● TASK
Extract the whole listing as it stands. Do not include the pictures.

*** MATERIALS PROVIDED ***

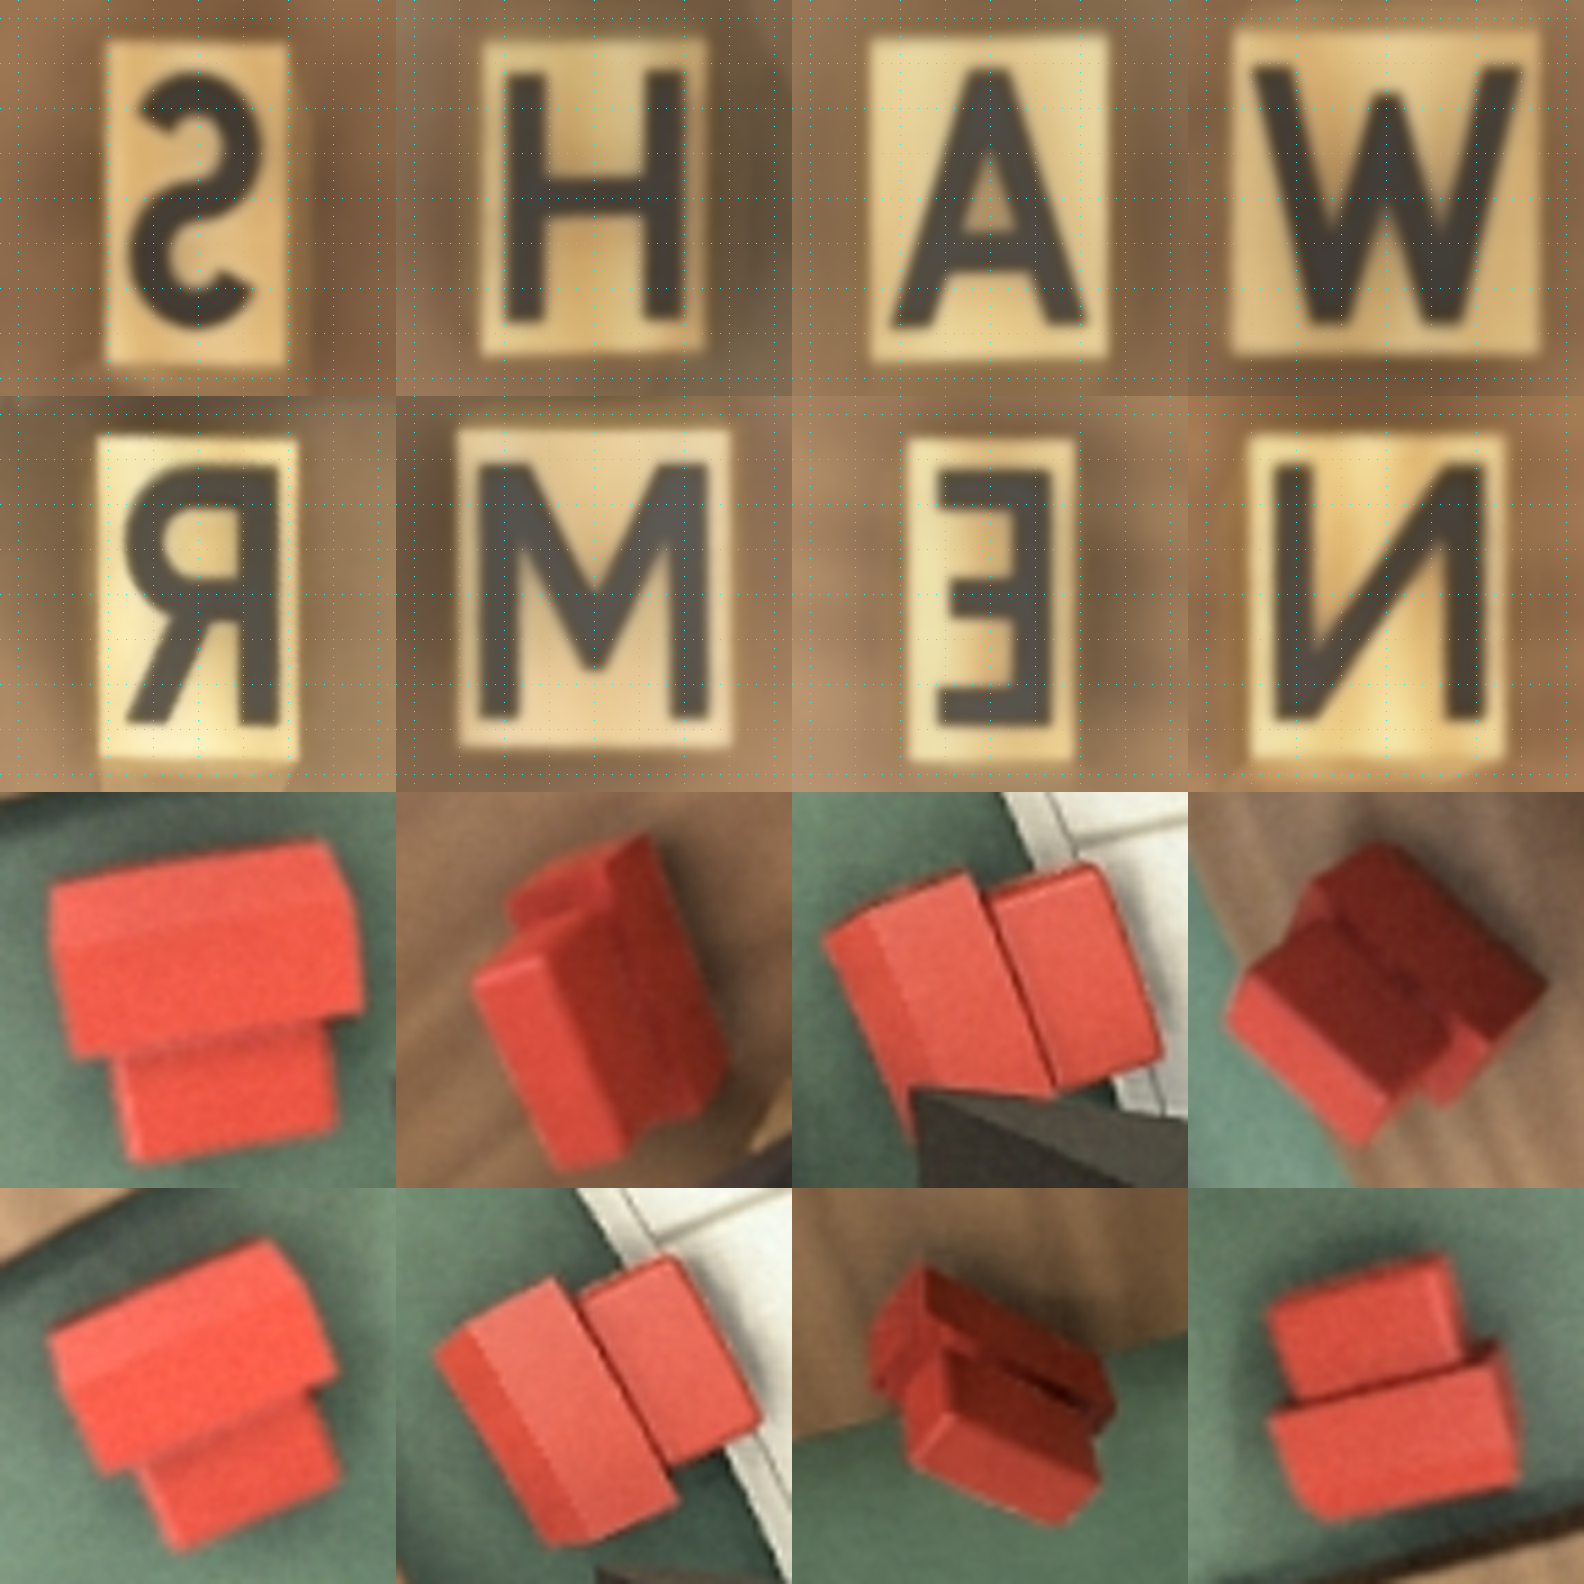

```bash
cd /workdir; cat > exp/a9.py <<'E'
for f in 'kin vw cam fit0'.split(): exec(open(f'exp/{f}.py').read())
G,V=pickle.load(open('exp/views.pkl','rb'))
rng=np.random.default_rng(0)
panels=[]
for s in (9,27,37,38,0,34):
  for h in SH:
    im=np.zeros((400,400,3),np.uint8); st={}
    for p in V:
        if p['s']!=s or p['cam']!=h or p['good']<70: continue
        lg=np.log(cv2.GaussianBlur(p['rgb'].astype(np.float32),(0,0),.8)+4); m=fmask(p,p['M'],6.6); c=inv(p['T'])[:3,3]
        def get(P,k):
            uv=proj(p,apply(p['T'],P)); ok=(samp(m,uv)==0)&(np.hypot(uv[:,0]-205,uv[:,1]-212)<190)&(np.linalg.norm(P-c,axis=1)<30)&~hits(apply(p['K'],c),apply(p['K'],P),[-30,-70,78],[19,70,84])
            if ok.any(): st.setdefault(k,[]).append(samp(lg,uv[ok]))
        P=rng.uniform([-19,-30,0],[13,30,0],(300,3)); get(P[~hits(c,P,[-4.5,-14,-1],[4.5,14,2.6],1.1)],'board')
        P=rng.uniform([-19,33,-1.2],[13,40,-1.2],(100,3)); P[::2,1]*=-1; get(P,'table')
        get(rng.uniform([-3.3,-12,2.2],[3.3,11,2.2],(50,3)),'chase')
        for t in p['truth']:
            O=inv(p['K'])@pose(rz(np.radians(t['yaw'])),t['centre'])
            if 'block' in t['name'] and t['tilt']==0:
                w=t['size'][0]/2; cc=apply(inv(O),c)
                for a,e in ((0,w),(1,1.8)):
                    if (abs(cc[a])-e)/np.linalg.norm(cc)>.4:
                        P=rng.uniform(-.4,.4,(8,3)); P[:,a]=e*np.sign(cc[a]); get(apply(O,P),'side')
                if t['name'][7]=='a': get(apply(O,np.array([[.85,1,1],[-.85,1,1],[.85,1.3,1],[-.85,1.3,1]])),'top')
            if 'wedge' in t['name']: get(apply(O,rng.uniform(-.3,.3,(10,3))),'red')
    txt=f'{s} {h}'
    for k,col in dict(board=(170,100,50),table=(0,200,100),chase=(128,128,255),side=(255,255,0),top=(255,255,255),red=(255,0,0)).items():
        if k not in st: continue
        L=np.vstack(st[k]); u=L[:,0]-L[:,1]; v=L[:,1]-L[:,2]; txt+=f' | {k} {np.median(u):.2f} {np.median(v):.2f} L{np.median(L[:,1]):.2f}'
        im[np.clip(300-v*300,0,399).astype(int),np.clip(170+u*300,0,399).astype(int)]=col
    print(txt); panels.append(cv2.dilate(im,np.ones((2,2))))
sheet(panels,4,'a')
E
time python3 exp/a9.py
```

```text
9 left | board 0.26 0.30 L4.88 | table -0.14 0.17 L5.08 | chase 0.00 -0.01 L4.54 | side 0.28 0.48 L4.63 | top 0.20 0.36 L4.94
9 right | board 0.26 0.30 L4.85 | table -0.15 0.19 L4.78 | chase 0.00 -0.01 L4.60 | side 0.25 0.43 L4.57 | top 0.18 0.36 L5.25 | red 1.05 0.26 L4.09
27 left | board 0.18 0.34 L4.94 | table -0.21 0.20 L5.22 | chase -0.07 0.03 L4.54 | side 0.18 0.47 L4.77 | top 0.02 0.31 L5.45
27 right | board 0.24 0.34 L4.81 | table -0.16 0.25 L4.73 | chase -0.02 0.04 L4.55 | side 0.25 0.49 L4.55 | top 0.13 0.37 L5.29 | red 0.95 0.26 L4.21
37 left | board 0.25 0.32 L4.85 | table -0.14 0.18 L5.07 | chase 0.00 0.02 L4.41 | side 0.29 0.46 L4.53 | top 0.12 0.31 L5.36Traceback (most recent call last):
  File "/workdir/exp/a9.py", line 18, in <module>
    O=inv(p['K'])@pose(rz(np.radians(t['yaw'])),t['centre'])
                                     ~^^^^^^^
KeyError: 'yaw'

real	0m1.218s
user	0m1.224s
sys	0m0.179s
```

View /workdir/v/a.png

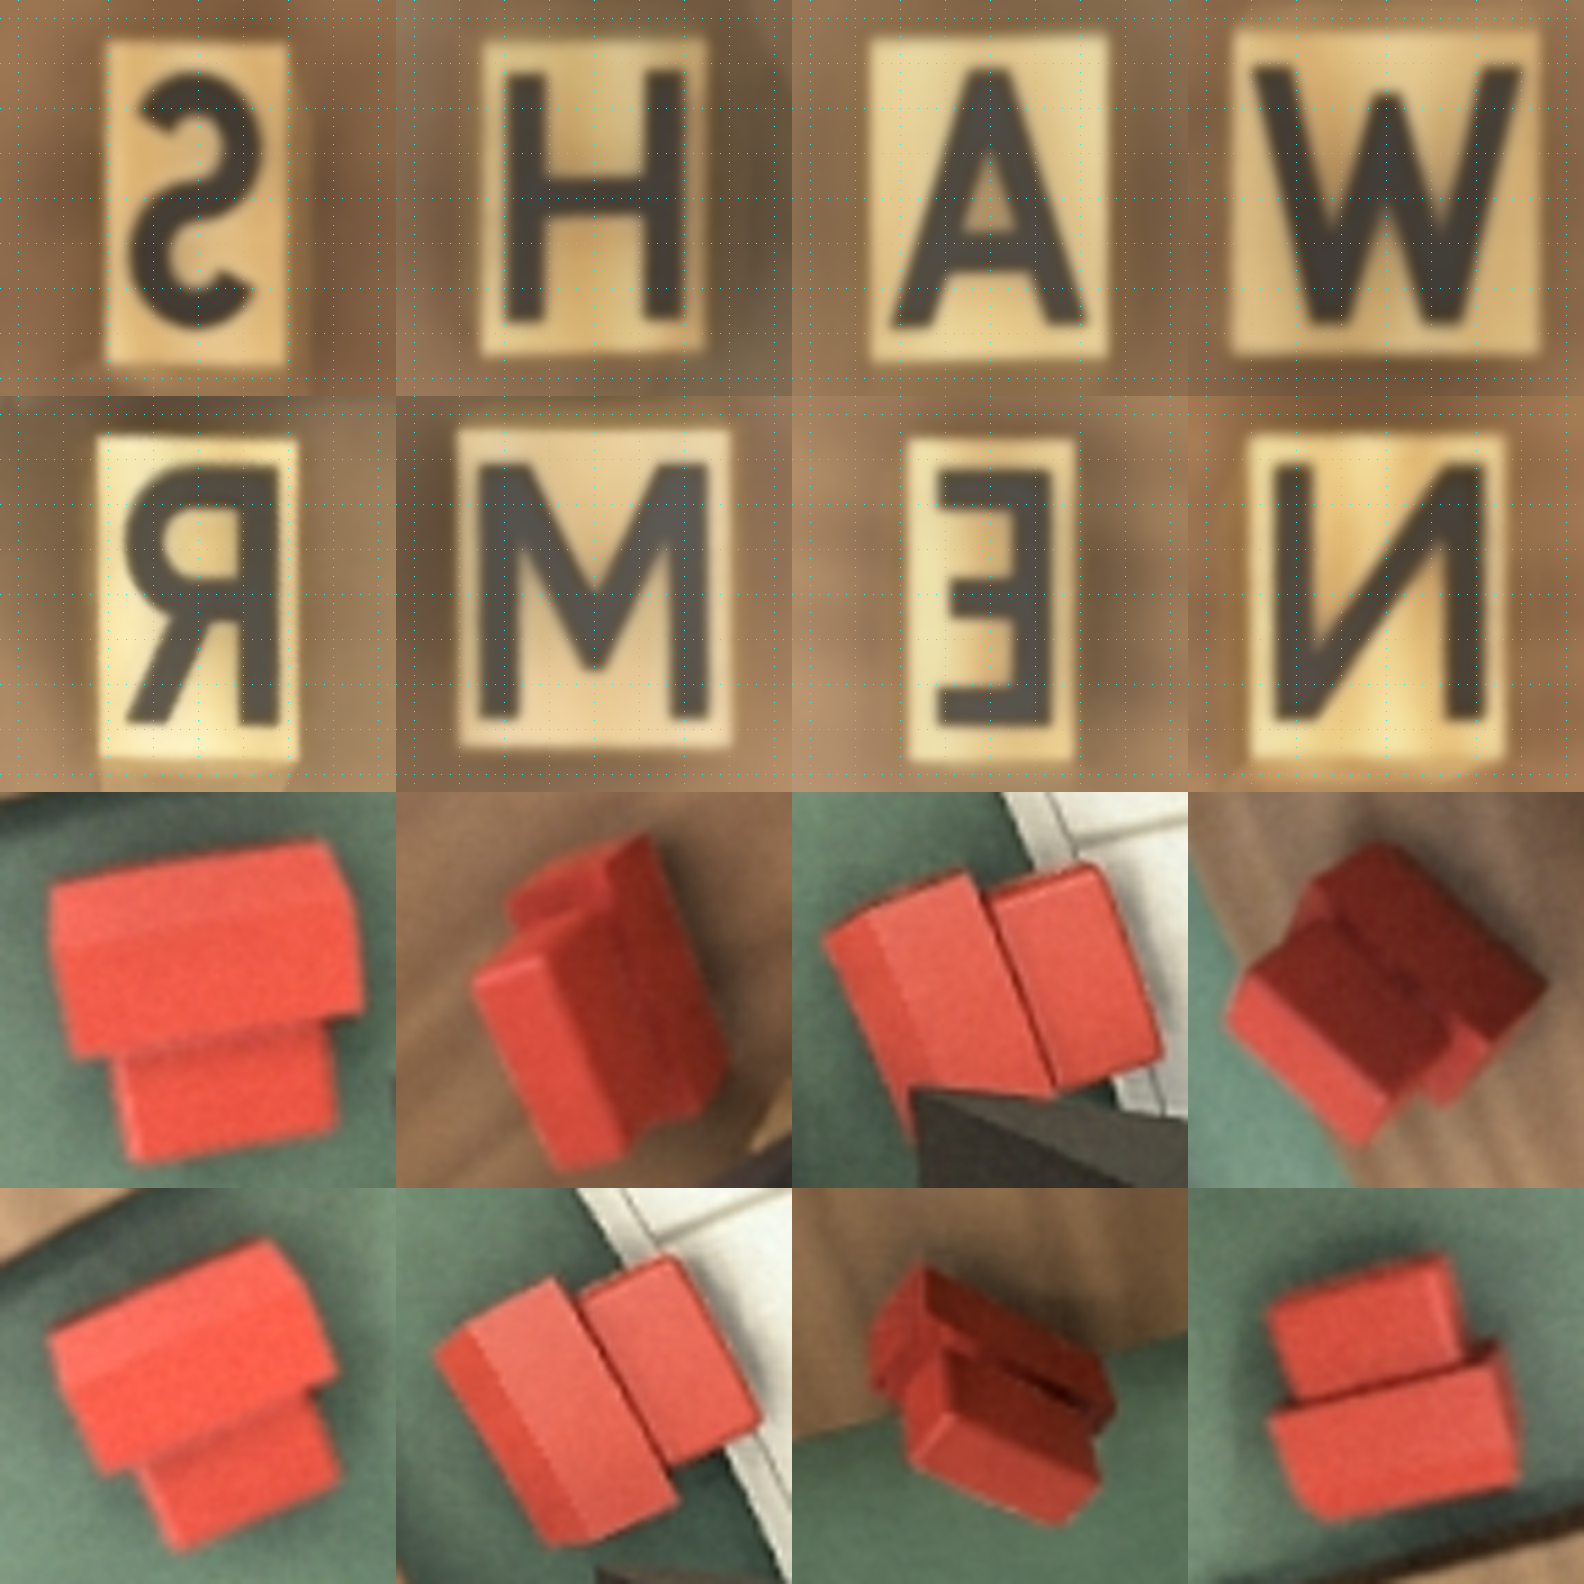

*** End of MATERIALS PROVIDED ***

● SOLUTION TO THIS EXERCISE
```bash
cd /workdir; cat > exp/a9.py <<'E'
for f in 'kin vw cam fit0'.split(): exec(open(f'exp/{f}.py').read())
G,V=pickle.load(open('exp/views.pkl','rb'))
rng=np.random.default_rng(0)
panels=[]
for s in (9,27,37,38,0,34):
  for h in SH:
    im=np.zeros((400,400,3),np.uint8); st={}
    for p in V:
        if p['s']!=s or p['cam']!=h or p['good']<70: continue
        lg=np.log(cv2.GaussianBlur(p['rgb'].astype(np.float32),(0,0),.8)+4); m=fmask(p,p['M'],6.6); c=inv(p['T'])[:3,3]
        def get(P,k):
            uv=proj(p,apply(p['T'],P)); ok=(samp(m,uv)==0)&(np.hypot(uv[:,0]-205,uv[:,1]-212)<190)&(np.linalg.norm(P-c,axis=1)<30)&~hits(apply(p['K'],c),apply(p['K'],P),[-30,-70,78],[19,70,84])
            if ok.any(): st.setdefault(k,[]).append(samp(lg,uv[ok]))
        P=rng.uniform([-19,-30,0],[13,30,0],(300,3)); get(P[~hits(c,P,[-4.5,-14,-1],[4.5,14,2.6],1.1)],'board')
        P=rng.uniform([-19,33,-1.2],[13,40,-1.2],(100,3)); P[::2,1]*=-1; get(P,'table')
        get(rng.uniform([-3.3,-12,2.2],[3.3,11,2.2],(50,3)),'chase')
        for t in p['truth']:
            O=inv(p['K'])@pose(rz(np.radians(t['yaw'])),t['centre'])
            if 'block' in t['name'] and t['tilt']==0:
                w=t['size'][0]/2; cc=apply(inv(O),c)
                for a,e in ((0,w),(1,1.8)):
                    if (abs(cc[a])-e)/np.linalg.norm(cc)>.4:
                        P=rng.uniform(-.4,.4,(8,3)); P[:,a]=e*np.sign(cc[a]); get(apply(O,P),'side')
                if t['name'][7]=='a': get(apply(O,np.array([[.85,1,1],[-.85,1,1],[.85,1.3,1],[-.85,1.3,1]])),'top')
            if 'wedge' in t['name']: get(apply(O,rng.uniform(-.3,.3,(10,3))),'red')
    txt=f'{s} {h}'
    for k,col in dict(board=(170,100,50),table=(0,200,100),chase=(128,128,255),side=(255,255,0),top=(255,255,255),red=(255,0,0)).items():
        if k not in st: continue
        L=np.vstack(st[k]); u=L[:,0]-L[:,1]; v=L[:,1]-L[:,2]; txt+=f' | {k} {np.median(u):.2f} {np.median(v):.2f} L{np.median(L[:,1]):.2f}'
        im[np.clip(300-v*300,0,399).astype(int),np.clip(170+u*300,0,399).astype(int)]=col
    print(txt); panels.append(cv2.dilate(im,np.ones((2,2))))
sheet(panels,4,'a')
E
time python3 exp/a9.py
```

```text
9 left | board 0.26 0.30 L4.88 | table -0.14 0.17 L5.08 | chase 0.00 -0.01 L4.54 | side 0.28 0.48 L4.63 | top 0.20 0.36 L4.94
9 right | board 0.26 0.30 L4.85 | table -0.15 0.19 L4.78 | chase 0.00 -0.01 L4.60 | side 0.25 0.43 L4.57 | top 0.18 0.36 L5.25 | red 1.05 0.26 L4.09
27 left | board 0.18 0.34 L4.94 | table -0.21 0.20 L5.22 | chase -0.07 0.03 L4.54 | side 0.18 0.47 L4.77 | top 0.02 0.31 L5.45
27 right | board 0.24 0.34 L4.81 | table -0.16 0.25 L4.73 | chase -0.02 0.04 L4.55 | side 0.25 0.49 L4.55 | top 0.13 0.37 L5.29 | red 0.95 0.26 L4.21
37 left | board 0.25 0.32 L4.85 | table -0.14 0.18 L5.07 | chase 0.00 0.02 L4.41 | side 0.29 0.46 L4.53 | top 0.12 0.31 L5.36Traceback (most recent call last):
  File "/workdir/exp/a9.py", line 18, in <module>
    O=inv(p['K'])@pose(rz(np.radians(t['yaw'])),t['centre'])
                                     ~^^^^^^^
KeyError: 'yaw'

real	0m1.218s
user	0m1.224s
sys	0m0.179s
```

View /workdir/v/a.png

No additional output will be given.